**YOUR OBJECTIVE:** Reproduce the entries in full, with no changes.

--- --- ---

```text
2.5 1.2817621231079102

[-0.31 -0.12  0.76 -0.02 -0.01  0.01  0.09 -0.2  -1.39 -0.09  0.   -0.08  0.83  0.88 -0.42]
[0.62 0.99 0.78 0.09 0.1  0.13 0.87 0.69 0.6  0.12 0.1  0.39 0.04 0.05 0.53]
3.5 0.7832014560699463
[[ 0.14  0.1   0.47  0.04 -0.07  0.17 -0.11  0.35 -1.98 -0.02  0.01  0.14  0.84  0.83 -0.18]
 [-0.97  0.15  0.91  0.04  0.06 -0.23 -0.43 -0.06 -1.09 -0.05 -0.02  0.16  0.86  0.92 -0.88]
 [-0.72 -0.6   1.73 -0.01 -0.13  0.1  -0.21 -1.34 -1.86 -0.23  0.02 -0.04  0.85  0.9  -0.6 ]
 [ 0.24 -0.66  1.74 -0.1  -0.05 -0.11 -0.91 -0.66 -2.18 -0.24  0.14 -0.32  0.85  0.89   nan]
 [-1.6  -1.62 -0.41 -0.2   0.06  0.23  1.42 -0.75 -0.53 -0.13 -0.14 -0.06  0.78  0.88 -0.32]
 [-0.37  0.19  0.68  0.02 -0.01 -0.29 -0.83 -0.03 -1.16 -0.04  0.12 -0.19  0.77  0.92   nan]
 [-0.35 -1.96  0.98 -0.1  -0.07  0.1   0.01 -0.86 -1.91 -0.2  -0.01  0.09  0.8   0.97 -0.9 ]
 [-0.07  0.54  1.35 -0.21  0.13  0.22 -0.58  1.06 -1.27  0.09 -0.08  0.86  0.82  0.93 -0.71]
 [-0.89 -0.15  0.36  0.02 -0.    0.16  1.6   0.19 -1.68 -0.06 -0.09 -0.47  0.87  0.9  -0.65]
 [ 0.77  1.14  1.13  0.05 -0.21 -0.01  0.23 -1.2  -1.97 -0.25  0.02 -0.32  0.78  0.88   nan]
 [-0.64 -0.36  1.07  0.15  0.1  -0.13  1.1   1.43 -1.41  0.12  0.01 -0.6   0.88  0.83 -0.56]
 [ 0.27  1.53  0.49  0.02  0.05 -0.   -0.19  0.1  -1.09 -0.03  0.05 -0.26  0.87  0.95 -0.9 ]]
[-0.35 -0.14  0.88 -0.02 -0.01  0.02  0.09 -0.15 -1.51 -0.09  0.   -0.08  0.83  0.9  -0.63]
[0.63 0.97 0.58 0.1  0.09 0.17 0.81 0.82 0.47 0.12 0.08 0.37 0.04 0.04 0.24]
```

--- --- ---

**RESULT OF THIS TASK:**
```text
2.5 1.2817621231079102

[-0.31 -0.12  0.76 -0.02 -0.01  0.01  0.09 -0.2  -1.39 -0.09  0.   -0.08  0.83  0.88 -0.42]
[0.62 0.99 0.78 0.09 0.1  0.13 0.87 0.69 0.6  0.12 0.1  0.39 0.04 0.05 0.53]
3.5 0.7832014560699463
[[ 0.14  0.1   0.47  0.04 -0.07  0.17 -0.11  0.35 -1.98 -0.02  0.01  0.14  0.84  0.83 -0.18]
 [-0.97  0.15  0.91  0.04  0.06 -0.23 -0.43 -0.06 -1.09 -0.05 -0.02  0.16  0.86  0.92 -0.88]
 [-0.72 -0.6   1.73 -0.01 -0.13  0.1  -0.21 -1.34 -1.86 -0.23  0.02 -0.04  0.85  0.9  -0.6 ]
 [ 0.24 -0.66  1.74 -0.1  -0.05 -0.11 -0.91 -0.66 -2.18 -0.24  0.14 -0.32  0.85  0.89   nan]
 [-1.6  -1.62 -0.41 -0.2   0.06  0.23  1.42 -0.75 -0.53 -0.13 -0.14 -0.06  0.78  0.88 -0.32]
 [-0.37  0.19  0.68  0.02 -0.01 -0.29 -0.83 -0.03 -1.16 -0.04  0.12 -0.19  0.77  0.92   nan]
 [-0.35 -1.96  0.98 -0.1  -0.07  0.1   0.01 -0.86 -1.91 -0.2  -0.01  0.09  0.8   0.97 -0.9 ]
 [-0.07  0.54  1.35 -0.21  0.13  0.22 -0.58  1.06 -1.27  0.09 -0.08  0.86  0.82  0.93 -0.71]
 [-0.89 -0.15  0.36  0.02 -0.    0.16  1.6   0.19 -1.68 -0.06 -0.09 -0.47  0.87  0.9  -0.65]
 [ 0.77  1.14  1.13  0.05 -0.21 -0.01  0.23 -1.2  -1.97 -0.25  0.02 -0.32  0.78  0.88   nan]
 [-0.64 -0.36  1.07  0.15  0.1  -0.13  1.1   1.43 -1.41  0.12  0.01 -0.6   0.88  0.83 -0.56]
 [ 0.27  1.53  0.49  0.02  0.05 -0.   -0.19  0.1  -1.09 -0.03  0.05 -0.26  0.87  0.95 -0.9 ]]
[-0.35 -0.14  0.88 -0.02 -0.01  0.02  0.09 -0.15 -1.51 -0.09  0.   -0.08  0.83  0.9  -0.63]
[0.63 0.97 0.58 0.1  0.09 0.17 0.81 0.82 0.47 0.12 0.08 0.37 0.04 0.04 0.24]
```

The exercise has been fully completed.